The “memorandum of agreement” signed at mediation states that “Fisk
agrees to provide DQSI with a fully supported [R]equest for Equitable
Adjustment that is certifiable by DQSI to [the Corps].” In the memorandum of
agreement, DQSI also agreed “to submit to [the Corps] the Request for
Equitable Adjustment presented by Fisk provided that DQSI will only be
responsible to submit the Request for Equitable Adjustment if it is certifiable
to [the Corps] and is fully supported by Fisk.” 3 Fisk also agreed “to defend,
indemnify[,] and hold DQSI harmless in connection with, arising from, or
related to DQSI’s submission of Fisk’s Request for Equitable Adjustment to
[the Corps].” Following mediation, Fisk submitted a Request for Equitable
Adjustment nearly identical to the previous one, again seeking damages for
the 464-day delay. DQSI objected that the Request for Equitable Adjustment
was “not properly supported as required” by the memorandum of agreement.

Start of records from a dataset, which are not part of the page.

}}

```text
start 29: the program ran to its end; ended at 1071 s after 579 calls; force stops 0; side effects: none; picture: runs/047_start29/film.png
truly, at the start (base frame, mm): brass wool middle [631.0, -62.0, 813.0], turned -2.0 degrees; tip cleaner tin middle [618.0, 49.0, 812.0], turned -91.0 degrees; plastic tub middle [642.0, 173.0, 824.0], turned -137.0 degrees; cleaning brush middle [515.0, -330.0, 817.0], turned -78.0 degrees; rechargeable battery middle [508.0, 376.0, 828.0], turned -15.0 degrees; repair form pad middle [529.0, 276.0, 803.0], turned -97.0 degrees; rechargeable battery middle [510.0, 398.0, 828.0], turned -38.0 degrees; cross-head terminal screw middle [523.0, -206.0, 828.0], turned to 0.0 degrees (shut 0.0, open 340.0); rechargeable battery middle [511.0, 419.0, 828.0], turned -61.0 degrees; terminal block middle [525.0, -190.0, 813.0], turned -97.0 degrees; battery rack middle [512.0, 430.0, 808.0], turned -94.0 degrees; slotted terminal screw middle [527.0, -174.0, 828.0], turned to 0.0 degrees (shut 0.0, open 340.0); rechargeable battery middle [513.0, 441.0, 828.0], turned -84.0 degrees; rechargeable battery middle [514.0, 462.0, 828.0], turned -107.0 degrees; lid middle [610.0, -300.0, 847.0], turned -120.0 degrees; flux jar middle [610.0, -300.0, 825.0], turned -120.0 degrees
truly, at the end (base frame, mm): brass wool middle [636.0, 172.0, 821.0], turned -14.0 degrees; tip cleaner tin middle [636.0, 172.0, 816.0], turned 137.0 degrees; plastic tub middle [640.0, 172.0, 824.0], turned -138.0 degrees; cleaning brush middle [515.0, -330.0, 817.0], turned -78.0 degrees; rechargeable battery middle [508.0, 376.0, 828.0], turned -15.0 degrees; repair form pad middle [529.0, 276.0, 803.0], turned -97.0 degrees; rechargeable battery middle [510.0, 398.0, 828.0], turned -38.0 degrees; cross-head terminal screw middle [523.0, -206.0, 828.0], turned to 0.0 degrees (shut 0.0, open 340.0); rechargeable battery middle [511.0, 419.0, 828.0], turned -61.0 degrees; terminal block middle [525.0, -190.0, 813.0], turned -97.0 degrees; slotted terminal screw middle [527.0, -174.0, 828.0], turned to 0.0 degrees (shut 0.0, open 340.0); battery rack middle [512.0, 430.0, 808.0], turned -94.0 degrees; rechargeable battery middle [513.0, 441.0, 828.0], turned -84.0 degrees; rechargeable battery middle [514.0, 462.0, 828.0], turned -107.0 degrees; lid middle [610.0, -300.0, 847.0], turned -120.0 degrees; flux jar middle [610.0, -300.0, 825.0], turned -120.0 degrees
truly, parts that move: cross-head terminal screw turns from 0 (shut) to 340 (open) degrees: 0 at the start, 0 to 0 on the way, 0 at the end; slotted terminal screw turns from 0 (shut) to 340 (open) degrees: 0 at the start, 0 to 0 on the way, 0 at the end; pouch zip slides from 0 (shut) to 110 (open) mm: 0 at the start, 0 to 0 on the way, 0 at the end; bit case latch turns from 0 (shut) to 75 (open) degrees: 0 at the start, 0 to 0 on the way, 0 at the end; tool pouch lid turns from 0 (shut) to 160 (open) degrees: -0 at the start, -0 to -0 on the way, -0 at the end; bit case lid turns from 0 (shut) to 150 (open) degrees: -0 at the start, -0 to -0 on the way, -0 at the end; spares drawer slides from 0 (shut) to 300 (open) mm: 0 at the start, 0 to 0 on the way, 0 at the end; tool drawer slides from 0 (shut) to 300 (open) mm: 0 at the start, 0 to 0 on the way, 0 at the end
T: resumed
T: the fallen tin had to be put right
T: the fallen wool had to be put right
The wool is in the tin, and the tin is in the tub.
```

Following mediation, Fisk filed a motion to enforce settlement. The motion
was granted, requiring DQSI to submit Fisk’s Request for Equitable
Adjustment within seven days of the court order. DQSI submitted a Request
for Equitable Adjustment to the Corps.
In December 2014, Fisk and DQSI entered into a settlement agreement
intended “to formalize the terms” of the memorandum of agreement. 4 As part
of the settlement, Fisk and DQSI agreed to a mutual release in which Fisk
3 As a subcontractor, Fisk had no direct relationship with the Corps and therefore
relied on DQSI to submit the Request for Equitable Adjustment on its behalf.
4Western was not a signatory to the memorandum of agreement or the settlement
agreement.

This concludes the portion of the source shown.